Em terceiro lugar, pensemos na segurança de oferta para os consumidores, que ficam dependentes de uma única fonte de suprimento de gás: o Gasoduto Subida da Serra conecta o Terminal de Regaseificação na Baixada Santista (fonte supridora pertencente à Compass) à rede de distribuição da Comgás (distribuidora também controlada pela Compass) no Planalto Paulista.

Portanto, as consequências do bypass gerado pelo Gasoduto Subida da Serra são: (i) aumento de tarifa para os consumidores; (ii) verticalização e concentração de atividades; e (iii) diminuição de flexibilidade e segurança na oferta de gás pela restrição a uma única fonte de suprimento.

A ANP não pode permitir que o Gasoduto Subida da Serra desvirtue os princípios e papeis harmoniosamente concebidos pelos formuladores de políticas públicas e legisladores federais e que foram expressos nos marcos conceituais e legais. Estas e outras análises são detalhadas no estudo “O Fenômeno Bypass, a Desintegração do Mercado de Gás Natural e seus Impactos” (disponível em www.acendebrasil.com.br/estudos).

O caminho do êxito do mercado integrado de gás natural no Brasil passa pela coordenação entre os agentes de transporte e distribuição de gás em prol da concorrência, do desenvolvimento do mercado livre, do acesso isonômico e transparente de novos agentes aos ativos de transporte e do melhor aproveitamento da infraestrutura.

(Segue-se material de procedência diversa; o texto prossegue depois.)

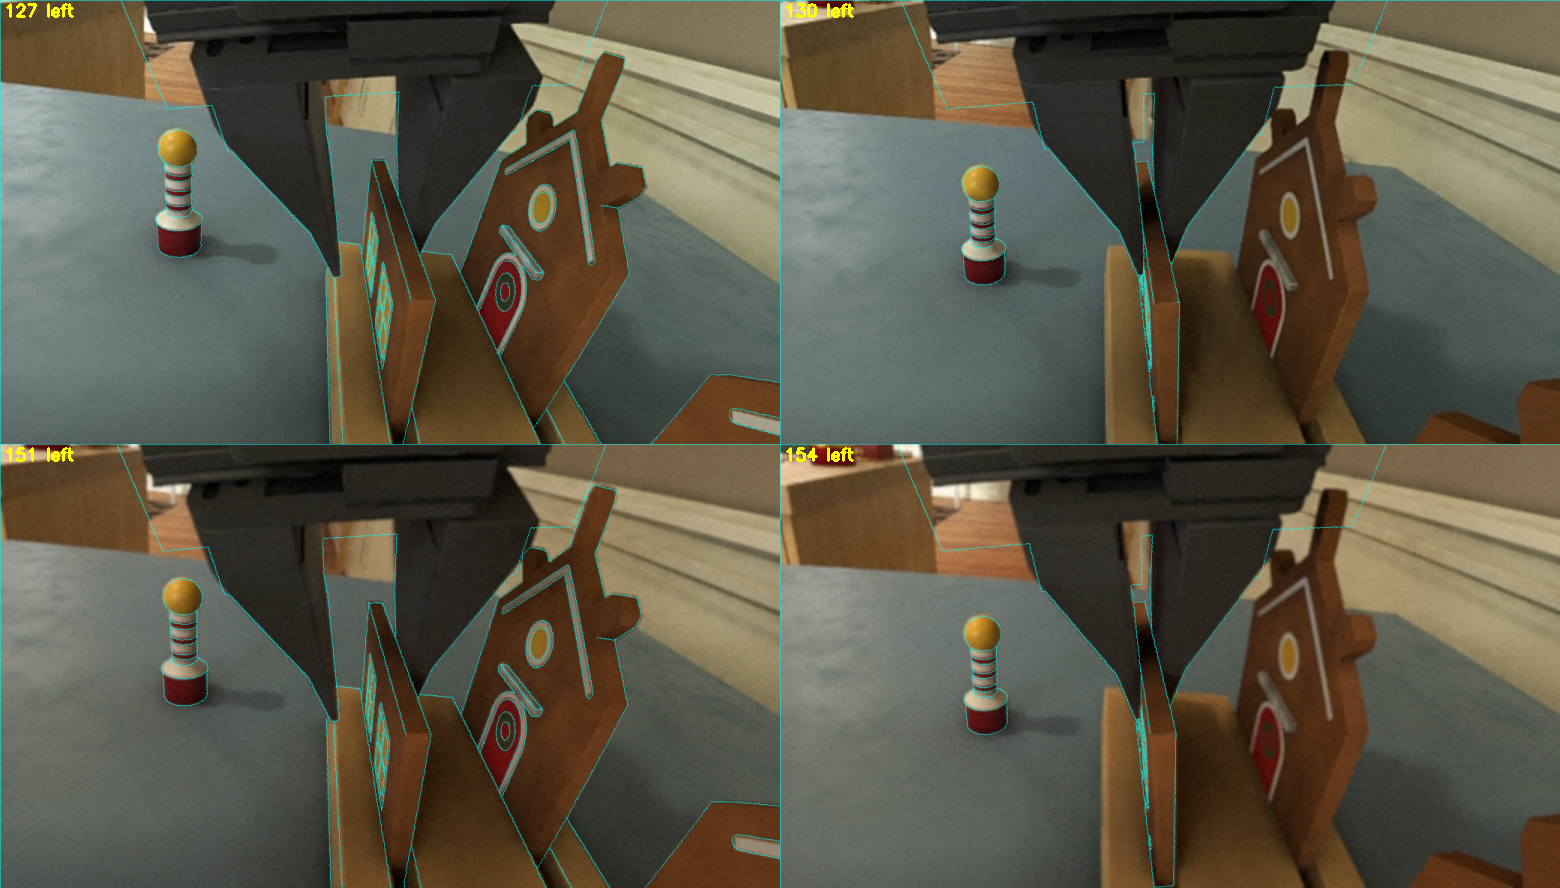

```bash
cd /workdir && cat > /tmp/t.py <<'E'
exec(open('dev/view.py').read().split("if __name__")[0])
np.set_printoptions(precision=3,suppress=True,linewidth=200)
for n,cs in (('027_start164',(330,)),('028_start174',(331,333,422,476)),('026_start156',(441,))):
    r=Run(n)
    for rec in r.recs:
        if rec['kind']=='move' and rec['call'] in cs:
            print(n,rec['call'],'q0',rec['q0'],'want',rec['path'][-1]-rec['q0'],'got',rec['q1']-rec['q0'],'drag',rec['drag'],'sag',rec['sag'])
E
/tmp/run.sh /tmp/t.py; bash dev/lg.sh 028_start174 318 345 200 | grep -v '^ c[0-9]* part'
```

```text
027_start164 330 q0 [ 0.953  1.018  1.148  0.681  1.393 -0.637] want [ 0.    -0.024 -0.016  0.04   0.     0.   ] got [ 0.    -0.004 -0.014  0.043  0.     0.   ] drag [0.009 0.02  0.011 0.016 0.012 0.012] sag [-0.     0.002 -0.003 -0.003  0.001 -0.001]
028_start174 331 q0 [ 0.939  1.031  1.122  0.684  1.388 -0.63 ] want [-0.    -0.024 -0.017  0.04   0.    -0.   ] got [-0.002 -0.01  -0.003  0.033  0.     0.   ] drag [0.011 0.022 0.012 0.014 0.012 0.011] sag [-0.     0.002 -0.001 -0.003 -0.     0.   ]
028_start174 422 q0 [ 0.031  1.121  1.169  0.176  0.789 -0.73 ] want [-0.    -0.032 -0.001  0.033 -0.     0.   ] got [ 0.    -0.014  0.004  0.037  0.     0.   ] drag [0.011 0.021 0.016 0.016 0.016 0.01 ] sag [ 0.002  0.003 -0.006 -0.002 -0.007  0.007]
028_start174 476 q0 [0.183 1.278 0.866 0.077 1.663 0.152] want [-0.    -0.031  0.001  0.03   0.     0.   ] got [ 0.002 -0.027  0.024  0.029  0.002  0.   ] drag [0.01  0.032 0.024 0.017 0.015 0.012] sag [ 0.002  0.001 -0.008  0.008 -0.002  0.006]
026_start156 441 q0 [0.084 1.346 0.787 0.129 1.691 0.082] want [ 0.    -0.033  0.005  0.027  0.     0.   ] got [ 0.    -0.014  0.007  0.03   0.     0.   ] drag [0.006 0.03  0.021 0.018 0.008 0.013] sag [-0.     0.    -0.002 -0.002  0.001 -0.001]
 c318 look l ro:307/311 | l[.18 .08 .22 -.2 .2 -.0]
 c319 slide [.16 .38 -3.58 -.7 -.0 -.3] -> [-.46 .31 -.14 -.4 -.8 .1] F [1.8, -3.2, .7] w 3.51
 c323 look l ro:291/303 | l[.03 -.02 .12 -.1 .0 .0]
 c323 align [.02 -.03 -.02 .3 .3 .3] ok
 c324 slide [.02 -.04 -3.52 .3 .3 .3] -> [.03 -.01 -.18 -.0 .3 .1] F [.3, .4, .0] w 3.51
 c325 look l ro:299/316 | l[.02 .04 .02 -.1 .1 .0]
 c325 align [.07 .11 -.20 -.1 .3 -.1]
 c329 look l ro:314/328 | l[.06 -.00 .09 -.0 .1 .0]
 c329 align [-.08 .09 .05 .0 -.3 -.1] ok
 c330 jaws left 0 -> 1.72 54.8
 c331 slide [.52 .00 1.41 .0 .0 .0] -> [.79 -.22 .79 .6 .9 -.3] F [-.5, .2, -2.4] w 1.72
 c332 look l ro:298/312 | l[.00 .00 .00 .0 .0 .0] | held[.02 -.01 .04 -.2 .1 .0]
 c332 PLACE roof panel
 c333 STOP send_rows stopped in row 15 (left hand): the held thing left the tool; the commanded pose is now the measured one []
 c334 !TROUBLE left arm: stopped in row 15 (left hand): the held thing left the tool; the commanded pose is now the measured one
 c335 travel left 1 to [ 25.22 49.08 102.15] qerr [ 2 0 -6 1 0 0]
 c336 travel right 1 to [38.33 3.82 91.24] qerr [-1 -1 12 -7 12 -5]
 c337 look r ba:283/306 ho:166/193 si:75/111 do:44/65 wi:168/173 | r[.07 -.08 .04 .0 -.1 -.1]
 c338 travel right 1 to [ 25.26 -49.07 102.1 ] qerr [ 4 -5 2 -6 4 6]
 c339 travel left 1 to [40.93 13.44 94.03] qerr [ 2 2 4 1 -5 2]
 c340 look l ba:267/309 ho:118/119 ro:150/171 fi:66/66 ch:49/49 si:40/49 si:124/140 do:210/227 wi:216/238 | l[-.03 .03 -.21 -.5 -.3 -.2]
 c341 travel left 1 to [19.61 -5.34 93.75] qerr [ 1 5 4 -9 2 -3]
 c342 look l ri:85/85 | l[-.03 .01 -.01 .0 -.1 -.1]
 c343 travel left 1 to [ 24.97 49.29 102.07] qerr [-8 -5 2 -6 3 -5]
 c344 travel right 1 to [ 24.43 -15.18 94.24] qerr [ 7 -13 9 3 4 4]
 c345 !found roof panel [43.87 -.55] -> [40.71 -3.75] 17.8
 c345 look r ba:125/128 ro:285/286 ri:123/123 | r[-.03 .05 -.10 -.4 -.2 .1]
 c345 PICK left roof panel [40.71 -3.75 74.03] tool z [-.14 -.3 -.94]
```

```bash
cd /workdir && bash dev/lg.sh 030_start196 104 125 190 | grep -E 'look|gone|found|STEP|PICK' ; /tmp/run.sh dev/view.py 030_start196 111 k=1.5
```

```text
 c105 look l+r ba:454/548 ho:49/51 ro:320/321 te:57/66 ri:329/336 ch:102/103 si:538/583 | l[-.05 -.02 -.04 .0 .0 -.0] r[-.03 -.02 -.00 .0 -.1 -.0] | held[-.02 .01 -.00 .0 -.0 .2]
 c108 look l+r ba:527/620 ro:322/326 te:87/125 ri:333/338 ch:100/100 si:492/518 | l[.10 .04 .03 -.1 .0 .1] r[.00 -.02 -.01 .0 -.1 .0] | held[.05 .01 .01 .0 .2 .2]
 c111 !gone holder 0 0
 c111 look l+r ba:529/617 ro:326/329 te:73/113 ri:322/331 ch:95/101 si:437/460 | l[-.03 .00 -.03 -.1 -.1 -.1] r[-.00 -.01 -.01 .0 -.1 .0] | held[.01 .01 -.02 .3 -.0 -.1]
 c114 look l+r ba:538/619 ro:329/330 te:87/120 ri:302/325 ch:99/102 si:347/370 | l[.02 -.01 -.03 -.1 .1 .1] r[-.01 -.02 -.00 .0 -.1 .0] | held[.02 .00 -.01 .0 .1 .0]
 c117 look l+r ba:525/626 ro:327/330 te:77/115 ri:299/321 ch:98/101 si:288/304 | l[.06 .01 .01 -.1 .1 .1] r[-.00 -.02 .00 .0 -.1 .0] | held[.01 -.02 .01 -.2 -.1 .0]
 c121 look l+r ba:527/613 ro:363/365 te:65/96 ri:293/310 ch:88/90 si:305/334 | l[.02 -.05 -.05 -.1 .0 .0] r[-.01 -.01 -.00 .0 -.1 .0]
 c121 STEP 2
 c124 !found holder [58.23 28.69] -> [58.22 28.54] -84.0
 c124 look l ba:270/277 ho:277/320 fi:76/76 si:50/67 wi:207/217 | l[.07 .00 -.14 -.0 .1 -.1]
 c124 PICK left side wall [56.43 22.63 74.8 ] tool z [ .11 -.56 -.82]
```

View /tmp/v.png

Sem esta coordenação, não colheremos os benefícios de flexibilidade e segurança de suprimento, redução no preço final do gás natural para os consumidores, ampliação de investimentos, mais empregos e mais renda. Ou seja, a conta ficará para a indústria e seus consumidores finais.

Eduardo Müller Monteiro e Claudio Sales são diretor-executivo e presidente do Instituto Acende Brasil (www.acendebrasil.com.br).